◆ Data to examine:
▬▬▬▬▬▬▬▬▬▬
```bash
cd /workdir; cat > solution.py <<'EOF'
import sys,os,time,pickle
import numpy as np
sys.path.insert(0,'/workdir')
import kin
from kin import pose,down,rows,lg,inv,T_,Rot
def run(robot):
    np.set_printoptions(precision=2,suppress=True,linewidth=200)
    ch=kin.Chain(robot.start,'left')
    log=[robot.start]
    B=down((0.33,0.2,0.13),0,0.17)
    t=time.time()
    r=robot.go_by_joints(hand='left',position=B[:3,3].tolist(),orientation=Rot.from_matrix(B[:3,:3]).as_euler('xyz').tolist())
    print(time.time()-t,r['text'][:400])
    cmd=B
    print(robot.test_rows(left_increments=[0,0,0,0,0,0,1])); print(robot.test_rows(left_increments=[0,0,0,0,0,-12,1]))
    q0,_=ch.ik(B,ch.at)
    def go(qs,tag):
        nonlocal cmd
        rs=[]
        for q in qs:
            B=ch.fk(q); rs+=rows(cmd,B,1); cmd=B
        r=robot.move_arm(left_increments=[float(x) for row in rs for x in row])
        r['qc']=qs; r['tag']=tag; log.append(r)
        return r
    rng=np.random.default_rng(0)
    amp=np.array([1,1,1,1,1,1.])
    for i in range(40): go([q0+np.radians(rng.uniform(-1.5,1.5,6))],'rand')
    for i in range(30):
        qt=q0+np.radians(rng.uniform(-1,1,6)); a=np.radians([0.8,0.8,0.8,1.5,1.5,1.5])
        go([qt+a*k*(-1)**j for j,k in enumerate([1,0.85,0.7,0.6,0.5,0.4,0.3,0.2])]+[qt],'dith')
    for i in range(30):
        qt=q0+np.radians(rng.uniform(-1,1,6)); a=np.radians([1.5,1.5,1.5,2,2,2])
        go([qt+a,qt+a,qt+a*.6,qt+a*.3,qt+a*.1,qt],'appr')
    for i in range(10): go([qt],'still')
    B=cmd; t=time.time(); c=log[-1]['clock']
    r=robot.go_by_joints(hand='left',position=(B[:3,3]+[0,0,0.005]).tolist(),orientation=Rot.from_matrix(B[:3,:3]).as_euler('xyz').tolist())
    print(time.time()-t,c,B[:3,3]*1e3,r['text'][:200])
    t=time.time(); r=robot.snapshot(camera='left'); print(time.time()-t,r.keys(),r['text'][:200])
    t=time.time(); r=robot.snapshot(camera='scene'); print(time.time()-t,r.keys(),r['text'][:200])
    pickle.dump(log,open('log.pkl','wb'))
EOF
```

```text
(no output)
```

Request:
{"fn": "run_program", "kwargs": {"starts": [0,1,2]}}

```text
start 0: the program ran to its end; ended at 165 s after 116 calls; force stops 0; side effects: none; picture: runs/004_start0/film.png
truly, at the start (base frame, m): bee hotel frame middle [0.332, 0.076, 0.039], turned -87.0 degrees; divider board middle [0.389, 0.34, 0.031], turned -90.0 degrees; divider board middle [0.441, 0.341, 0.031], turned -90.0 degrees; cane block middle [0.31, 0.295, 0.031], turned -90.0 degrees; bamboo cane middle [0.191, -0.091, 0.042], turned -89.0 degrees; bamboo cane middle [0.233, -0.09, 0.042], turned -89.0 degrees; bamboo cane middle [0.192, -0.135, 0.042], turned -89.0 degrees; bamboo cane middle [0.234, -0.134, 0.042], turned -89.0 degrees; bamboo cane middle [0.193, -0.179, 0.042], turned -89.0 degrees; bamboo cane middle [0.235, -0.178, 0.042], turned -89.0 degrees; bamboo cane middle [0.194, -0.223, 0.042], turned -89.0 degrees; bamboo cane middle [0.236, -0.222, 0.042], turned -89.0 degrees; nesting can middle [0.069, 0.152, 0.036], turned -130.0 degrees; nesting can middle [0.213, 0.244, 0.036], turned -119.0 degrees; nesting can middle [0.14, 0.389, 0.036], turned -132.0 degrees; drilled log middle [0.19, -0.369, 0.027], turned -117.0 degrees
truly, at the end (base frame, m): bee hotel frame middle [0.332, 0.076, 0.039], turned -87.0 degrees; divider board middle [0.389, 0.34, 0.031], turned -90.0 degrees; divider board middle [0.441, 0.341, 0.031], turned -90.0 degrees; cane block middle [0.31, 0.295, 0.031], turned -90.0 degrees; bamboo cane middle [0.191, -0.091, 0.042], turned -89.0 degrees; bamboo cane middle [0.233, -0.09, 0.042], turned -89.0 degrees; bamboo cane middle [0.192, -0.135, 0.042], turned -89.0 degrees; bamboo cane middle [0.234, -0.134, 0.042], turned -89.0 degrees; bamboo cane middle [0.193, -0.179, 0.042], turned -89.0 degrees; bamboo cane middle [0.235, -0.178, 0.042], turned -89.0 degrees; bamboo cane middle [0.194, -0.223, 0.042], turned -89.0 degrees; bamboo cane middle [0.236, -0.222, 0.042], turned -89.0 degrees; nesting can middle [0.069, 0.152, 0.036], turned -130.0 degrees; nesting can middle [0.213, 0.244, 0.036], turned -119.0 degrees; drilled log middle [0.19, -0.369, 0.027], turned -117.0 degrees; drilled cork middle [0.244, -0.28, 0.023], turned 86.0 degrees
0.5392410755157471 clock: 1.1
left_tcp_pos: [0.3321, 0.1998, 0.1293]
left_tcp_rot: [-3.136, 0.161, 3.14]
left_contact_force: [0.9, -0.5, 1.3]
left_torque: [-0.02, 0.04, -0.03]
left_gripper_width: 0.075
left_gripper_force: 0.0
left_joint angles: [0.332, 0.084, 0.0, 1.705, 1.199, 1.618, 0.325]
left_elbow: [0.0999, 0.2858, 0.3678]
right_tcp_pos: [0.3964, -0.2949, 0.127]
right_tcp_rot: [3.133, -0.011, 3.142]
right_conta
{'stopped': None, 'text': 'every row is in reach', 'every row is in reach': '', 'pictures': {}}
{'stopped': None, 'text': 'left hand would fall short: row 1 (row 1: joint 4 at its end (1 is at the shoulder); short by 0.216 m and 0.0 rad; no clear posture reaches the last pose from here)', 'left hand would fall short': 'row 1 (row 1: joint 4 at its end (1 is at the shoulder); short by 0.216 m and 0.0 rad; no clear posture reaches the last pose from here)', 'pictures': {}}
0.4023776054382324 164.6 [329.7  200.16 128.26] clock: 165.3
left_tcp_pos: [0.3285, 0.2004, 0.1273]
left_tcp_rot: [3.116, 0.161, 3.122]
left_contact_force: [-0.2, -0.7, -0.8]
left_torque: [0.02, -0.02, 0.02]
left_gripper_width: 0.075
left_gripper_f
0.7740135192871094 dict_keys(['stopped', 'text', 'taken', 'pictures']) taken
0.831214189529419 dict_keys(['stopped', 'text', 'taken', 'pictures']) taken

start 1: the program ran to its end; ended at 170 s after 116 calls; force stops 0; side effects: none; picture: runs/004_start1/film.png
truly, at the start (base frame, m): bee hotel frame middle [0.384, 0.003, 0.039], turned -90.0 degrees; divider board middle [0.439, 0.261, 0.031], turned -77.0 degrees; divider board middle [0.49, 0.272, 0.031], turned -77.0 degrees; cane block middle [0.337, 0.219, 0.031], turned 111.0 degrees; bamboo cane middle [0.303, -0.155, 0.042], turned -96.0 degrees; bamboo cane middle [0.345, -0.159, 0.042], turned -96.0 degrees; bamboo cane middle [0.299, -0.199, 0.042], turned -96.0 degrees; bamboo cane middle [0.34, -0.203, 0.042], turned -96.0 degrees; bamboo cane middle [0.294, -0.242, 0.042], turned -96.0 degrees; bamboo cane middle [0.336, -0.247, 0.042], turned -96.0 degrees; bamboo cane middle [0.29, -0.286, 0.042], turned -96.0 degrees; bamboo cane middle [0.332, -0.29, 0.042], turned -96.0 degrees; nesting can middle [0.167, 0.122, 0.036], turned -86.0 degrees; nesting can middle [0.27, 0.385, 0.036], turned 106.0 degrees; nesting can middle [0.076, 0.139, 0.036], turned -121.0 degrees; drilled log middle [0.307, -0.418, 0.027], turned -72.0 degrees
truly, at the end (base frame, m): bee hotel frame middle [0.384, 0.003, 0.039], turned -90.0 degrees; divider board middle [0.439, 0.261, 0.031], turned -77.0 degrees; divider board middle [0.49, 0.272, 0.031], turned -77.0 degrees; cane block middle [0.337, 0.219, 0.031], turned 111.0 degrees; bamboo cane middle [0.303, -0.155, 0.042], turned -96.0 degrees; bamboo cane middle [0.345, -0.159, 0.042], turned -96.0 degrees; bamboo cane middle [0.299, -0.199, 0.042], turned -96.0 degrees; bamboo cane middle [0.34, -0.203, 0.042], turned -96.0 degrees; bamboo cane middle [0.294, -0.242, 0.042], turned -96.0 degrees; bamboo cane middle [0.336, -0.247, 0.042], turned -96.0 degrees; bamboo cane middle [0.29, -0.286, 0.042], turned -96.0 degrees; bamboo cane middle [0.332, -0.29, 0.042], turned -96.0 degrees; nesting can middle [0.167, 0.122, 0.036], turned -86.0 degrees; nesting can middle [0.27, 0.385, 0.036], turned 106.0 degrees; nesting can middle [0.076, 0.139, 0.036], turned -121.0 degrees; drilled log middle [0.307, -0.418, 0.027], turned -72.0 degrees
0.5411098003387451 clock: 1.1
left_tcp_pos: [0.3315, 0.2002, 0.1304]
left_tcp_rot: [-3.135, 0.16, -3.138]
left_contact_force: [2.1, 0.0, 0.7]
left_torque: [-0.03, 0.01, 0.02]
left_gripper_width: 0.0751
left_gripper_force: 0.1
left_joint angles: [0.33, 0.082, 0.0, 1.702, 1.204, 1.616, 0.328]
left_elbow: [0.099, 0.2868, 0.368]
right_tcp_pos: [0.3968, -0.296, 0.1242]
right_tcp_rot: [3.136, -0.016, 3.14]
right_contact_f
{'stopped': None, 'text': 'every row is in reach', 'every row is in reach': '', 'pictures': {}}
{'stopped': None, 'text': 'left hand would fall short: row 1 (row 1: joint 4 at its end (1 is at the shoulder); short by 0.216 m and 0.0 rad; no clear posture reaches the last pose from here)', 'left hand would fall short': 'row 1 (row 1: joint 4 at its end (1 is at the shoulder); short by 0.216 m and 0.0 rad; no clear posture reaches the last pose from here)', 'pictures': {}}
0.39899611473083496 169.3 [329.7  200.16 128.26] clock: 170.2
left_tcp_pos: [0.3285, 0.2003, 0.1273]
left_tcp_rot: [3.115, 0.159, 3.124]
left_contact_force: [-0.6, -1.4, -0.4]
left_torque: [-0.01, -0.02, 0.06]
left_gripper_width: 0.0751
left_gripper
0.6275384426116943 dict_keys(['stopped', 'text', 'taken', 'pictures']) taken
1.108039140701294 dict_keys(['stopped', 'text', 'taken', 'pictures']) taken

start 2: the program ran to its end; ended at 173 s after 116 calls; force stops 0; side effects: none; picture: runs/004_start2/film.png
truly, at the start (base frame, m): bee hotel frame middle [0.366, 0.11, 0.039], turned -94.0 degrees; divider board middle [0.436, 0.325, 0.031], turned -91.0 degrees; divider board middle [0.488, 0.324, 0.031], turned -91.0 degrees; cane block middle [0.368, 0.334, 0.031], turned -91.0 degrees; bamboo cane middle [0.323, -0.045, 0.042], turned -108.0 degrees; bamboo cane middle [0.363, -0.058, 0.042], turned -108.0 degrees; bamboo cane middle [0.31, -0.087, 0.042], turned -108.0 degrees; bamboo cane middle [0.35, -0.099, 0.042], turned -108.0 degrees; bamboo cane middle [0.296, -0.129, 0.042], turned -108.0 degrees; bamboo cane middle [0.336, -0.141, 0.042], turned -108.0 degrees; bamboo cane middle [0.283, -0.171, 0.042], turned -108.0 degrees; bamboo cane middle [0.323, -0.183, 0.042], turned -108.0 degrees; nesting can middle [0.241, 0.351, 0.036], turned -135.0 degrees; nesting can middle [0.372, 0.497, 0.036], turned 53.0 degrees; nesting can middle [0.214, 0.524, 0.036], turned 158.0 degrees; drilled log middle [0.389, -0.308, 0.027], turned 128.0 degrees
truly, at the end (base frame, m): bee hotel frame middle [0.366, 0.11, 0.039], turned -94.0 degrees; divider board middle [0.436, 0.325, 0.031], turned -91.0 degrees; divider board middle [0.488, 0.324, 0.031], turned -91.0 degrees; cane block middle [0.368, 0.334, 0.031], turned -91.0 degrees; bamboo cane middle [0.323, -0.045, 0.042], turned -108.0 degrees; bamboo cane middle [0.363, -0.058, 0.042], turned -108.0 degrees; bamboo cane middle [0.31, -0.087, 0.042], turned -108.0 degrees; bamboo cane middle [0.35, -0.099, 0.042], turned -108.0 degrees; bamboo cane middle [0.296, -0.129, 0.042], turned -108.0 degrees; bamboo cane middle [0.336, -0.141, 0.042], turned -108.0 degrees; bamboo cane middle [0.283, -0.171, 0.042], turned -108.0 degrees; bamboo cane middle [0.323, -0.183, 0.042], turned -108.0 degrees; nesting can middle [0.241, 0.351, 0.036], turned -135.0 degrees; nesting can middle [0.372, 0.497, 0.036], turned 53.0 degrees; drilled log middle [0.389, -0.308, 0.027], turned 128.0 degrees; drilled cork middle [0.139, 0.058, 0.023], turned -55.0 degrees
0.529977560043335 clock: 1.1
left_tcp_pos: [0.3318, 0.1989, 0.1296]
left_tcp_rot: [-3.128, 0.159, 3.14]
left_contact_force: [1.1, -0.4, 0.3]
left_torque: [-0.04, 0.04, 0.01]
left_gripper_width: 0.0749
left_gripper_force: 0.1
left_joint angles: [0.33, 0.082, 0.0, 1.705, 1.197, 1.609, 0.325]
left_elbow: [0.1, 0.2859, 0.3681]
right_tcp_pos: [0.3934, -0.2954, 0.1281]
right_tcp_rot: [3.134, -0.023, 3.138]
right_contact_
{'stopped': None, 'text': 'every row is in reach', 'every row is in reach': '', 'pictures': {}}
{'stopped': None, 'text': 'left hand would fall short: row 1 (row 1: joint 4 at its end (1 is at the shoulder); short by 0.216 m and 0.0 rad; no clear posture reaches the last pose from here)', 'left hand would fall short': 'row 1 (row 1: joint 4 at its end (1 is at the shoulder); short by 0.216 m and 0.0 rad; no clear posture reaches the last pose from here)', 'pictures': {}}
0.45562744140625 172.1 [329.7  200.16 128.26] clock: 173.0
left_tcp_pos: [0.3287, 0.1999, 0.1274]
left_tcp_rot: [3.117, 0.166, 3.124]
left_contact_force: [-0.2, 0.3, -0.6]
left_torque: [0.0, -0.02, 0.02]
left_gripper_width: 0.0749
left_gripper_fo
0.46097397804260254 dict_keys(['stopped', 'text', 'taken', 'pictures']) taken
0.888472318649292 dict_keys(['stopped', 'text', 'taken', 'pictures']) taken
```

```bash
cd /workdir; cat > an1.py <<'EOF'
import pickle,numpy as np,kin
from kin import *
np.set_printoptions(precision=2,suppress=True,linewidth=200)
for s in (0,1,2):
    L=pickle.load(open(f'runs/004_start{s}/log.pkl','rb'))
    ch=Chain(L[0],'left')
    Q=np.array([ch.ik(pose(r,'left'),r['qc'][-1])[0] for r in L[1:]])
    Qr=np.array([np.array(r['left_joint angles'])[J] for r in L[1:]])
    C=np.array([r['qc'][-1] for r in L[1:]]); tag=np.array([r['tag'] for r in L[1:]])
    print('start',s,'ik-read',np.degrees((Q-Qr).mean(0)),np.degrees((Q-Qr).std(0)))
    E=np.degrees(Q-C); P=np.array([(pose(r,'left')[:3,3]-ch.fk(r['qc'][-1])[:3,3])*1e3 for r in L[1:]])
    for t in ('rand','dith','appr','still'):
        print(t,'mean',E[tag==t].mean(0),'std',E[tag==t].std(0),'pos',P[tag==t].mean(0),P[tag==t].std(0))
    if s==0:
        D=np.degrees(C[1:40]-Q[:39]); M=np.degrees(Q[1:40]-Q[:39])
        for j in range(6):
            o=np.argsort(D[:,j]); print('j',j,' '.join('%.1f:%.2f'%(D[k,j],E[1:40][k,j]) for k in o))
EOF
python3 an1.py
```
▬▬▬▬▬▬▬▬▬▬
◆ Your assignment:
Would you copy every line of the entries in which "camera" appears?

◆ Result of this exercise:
    t=time.time(); r=robot.snapshot(camera='left'); print(time.time()-t,r.keys(),r['text'][:200])
    t=time.time(); r=robot.snapshot(camera='scene'); print(time.time()-t,r.keys(),r['text'][:200])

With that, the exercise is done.